Writer-director Nikhail Asnani’s Flu requires intent viewing. Not meant for the frivolous kind, the short, all of 15:55-minute in duration deals with addiction and the inherent depravity that it pushes its victims into. A film on the internalised world of one such former addict as she struggles to remain sober and maintain a healthy relationship with her AA sponsor, Flu, as stated before, warrants multiple viewing.
It is in the metaphorical analogy that it pulls off that makes the writing of Flu unique. For a film of its subject, to be able to even remotely be successful at drawing comparisons with the avian world, much less the analysis of the ID of oneself, should be considered quite commendable. The analogy aside; to have a star cast that has the ability to both; play hot and cold with each other and yet make the story a self-sustaining narrative is equally laudable.
Casey (Krystal Torres) is our tormented protagonist. Ably played by Torres, who manages to create the distant, forlorn personality of Casey, a wearable persona, also bears resemblance to someone who is actually empathetic and respectable. Quite unlike its usual depictions, Asnani doesn’t make his characters deplorable, or pitiable. Instead, very deftly presents them as a gaping, walking wound and a study worth undertaking on human psychology.

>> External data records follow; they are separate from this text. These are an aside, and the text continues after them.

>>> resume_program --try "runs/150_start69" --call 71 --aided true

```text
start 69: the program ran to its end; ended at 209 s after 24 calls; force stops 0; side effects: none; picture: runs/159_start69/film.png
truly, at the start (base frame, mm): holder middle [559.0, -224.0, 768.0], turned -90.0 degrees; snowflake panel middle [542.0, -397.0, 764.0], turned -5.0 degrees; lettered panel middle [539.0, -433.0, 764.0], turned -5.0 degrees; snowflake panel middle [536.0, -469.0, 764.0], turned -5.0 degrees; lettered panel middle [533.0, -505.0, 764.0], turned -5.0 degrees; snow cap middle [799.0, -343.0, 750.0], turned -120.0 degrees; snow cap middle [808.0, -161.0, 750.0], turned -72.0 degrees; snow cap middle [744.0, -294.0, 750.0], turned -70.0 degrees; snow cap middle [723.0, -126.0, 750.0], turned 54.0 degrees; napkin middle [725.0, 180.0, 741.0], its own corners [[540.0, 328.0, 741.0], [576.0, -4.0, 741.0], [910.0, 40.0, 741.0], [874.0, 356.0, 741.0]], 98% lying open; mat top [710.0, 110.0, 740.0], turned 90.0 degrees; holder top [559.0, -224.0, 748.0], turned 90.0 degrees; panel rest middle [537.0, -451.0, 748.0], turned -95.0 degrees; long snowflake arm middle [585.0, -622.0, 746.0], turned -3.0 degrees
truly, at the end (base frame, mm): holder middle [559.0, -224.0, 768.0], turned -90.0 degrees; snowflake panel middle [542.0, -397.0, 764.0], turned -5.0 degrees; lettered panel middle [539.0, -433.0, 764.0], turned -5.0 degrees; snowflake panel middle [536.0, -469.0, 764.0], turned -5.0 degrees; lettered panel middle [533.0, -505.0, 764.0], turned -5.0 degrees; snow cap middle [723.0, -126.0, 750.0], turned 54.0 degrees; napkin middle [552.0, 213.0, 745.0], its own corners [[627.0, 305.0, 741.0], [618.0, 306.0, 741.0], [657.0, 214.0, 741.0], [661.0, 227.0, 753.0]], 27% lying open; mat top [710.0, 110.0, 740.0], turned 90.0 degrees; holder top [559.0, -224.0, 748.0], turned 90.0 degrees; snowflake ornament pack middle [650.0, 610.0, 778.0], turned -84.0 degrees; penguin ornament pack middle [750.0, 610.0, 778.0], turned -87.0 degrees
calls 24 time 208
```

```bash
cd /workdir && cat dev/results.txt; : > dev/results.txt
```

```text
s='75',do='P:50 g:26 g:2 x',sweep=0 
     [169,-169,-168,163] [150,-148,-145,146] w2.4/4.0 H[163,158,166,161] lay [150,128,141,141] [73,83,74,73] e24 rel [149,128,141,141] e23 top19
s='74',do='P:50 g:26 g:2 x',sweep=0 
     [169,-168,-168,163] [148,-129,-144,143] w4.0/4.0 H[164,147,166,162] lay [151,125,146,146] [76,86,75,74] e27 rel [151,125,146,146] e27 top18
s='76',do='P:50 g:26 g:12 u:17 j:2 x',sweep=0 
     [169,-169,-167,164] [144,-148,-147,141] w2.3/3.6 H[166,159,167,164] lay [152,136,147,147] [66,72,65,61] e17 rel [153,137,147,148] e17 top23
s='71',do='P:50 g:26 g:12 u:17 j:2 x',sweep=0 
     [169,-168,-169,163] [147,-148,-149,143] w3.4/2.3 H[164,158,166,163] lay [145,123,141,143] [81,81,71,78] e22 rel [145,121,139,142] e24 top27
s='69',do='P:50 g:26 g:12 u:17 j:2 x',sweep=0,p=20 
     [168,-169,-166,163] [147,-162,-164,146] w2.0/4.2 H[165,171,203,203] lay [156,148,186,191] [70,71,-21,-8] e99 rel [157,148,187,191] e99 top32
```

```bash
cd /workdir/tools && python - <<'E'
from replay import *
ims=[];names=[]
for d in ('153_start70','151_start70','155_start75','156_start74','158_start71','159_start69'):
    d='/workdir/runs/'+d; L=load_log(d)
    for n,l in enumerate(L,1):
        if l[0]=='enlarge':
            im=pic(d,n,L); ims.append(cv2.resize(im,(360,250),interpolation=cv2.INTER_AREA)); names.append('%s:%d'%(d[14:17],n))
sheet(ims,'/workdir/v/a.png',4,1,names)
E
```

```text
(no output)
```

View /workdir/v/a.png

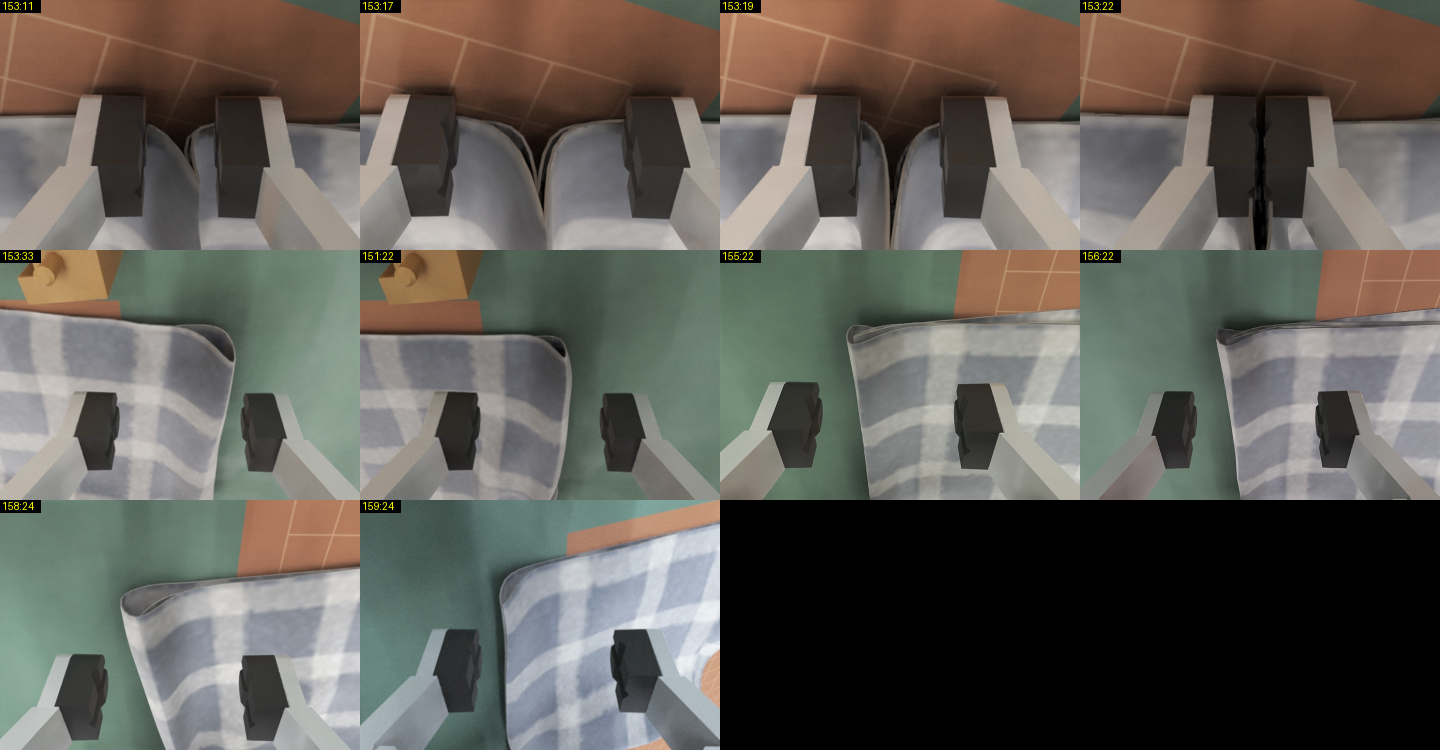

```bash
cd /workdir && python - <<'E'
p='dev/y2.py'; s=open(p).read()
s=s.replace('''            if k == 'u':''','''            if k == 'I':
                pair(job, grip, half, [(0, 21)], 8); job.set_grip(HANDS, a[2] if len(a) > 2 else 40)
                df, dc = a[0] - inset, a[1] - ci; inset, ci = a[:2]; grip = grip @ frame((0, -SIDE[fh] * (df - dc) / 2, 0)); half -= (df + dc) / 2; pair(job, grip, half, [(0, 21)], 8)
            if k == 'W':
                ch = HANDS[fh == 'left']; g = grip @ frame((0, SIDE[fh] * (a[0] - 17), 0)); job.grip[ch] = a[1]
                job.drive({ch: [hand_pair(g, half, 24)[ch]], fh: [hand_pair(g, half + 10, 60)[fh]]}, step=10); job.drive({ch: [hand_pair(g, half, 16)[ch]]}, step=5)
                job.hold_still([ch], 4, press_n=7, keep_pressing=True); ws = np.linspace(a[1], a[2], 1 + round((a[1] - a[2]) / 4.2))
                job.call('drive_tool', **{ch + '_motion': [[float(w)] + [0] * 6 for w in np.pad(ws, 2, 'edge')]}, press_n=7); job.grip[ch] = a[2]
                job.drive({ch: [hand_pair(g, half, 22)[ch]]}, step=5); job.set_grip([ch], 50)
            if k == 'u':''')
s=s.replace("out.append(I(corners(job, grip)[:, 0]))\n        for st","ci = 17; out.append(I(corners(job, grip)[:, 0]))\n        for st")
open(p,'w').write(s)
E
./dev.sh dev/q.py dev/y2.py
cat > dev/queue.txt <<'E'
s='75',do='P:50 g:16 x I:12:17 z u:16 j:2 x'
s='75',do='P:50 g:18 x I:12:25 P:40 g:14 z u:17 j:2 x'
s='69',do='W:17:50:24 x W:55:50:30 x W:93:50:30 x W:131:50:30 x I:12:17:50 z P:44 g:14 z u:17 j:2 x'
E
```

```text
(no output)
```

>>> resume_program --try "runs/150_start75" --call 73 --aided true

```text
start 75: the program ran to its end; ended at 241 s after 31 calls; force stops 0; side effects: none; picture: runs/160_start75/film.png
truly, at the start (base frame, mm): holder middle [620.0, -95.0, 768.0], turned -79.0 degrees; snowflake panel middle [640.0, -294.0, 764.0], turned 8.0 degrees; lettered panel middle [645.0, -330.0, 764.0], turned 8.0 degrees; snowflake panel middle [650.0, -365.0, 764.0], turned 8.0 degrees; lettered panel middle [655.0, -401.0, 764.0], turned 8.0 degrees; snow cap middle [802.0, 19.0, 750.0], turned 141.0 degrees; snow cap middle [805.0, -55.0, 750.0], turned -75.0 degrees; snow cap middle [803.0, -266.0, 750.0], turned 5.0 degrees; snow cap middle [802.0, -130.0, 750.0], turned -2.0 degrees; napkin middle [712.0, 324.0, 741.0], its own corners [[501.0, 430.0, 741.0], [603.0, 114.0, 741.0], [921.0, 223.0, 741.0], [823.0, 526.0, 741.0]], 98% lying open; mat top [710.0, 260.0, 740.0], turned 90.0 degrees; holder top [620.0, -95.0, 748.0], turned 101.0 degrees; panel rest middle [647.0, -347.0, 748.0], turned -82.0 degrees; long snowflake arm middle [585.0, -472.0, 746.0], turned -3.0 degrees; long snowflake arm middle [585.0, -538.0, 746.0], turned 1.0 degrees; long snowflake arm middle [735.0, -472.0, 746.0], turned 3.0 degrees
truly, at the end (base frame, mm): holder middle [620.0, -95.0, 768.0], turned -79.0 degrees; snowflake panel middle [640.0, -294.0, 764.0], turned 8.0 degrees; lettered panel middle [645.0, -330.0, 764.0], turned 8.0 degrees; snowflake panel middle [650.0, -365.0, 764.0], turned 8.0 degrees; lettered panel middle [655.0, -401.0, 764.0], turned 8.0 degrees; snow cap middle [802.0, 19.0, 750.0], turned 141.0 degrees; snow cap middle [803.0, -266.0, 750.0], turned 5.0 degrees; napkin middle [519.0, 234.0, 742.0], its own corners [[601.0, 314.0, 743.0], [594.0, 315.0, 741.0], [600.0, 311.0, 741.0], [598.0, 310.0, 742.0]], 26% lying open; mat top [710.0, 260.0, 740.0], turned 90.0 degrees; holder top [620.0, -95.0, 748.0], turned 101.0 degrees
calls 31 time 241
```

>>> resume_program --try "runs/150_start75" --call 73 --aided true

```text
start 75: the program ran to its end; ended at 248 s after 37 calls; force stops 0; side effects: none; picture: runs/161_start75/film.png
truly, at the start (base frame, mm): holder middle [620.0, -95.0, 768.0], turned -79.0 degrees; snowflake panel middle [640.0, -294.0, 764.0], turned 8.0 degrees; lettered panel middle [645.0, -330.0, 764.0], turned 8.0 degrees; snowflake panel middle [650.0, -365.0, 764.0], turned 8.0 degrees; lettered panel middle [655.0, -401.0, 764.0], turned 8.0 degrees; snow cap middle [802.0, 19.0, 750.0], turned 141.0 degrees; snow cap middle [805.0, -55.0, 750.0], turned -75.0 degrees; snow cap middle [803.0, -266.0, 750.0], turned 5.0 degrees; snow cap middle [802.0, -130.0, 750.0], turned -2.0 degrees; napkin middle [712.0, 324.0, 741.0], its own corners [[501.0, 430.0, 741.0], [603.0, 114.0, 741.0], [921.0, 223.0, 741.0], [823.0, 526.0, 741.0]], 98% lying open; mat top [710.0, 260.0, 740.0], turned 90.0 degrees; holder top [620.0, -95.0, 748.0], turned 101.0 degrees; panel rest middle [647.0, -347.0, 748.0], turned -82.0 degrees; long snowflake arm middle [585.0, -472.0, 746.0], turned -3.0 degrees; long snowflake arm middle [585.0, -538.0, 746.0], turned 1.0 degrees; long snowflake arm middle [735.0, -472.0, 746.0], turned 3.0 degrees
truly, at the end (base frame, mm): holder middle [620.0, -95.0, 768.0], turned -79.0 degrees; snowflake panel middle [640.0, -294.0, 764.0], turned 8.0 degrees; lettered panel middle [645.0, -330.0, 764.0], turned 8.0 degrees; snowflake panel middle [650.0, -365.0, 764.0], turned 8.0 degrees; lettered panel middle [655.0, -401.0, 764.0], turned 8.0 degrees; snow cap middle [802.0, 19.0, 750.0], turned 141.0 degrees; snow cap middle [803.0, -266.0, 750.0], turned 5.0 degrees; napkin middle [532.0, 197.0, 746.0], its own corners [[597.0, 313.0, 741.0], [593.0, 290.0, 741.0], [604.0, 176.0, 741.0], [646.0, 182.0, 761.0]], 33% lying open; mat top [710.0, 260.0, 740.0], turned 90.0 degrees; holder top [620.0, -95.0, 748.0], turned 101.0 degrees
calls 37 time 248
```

Casey’s life is falling apart. A former alcoholic, she has already relapsed into her old ways, made evident through the ample scenes that show her reaching out to her only known source of comfort. But, when her former sponsor to AA reaches out to her with a very professional demand, it is the unexpected reality that comes knocking at her door that coerces her to face her demons. The shame of failing in one’s own eyes, the despair from having to start all over again, and the hurt of having disappointed others is a tough act to pull off. And, Torres does a reasonably good job at it. Her distant attitude could easily have been mistaken for indifference, had it not been for the scenes that focus on her in solitude. In her forlorn glance, and helpless gait, she manages to convince her audience of her predicament—that she too is a victim of her circumstances.
In the self-destructive world of Casey, Ava (Cake Moss) becomes the larger-than-life personality. The meeting between the two, right from Ava’s entry marks a difference in the narrative of the plot. Ava is no ordinary person. In her warmth and compassion, we understand Casey’s humiliation even more. Rachel Bickert, whose cinematography brings Casey’s world into life, alters between long shots and extreme close-ups offering both; Casey’s viewpoint of the world—from both within and outside. And, Sydney Baker’s editing keeps the film evenly paced, even as we sense the growing tragedy of the character and the escalating desperation. Tristan Chilvers, whose collaboration with Asnani has only rendered to fruitful outcomes, makes Flu dramatic. But, the cast maintains a restrained performance for their characters. And, the irony plays well off of each other.
The metaphorical analogy may not seem everyone’s cup of tea, but for those willing to spare a few minutes, Asnani’s Flu offers two things; a chance to understand an alcoholic’s fickle journey and the bluntness with which Asnani chooses to present these topics. A case story of a woman’s understanding of love and safety that came in the form of her AA sponsor and her inability to appreciate it in full and the subsequent path to redemption—Flu is all of this and more.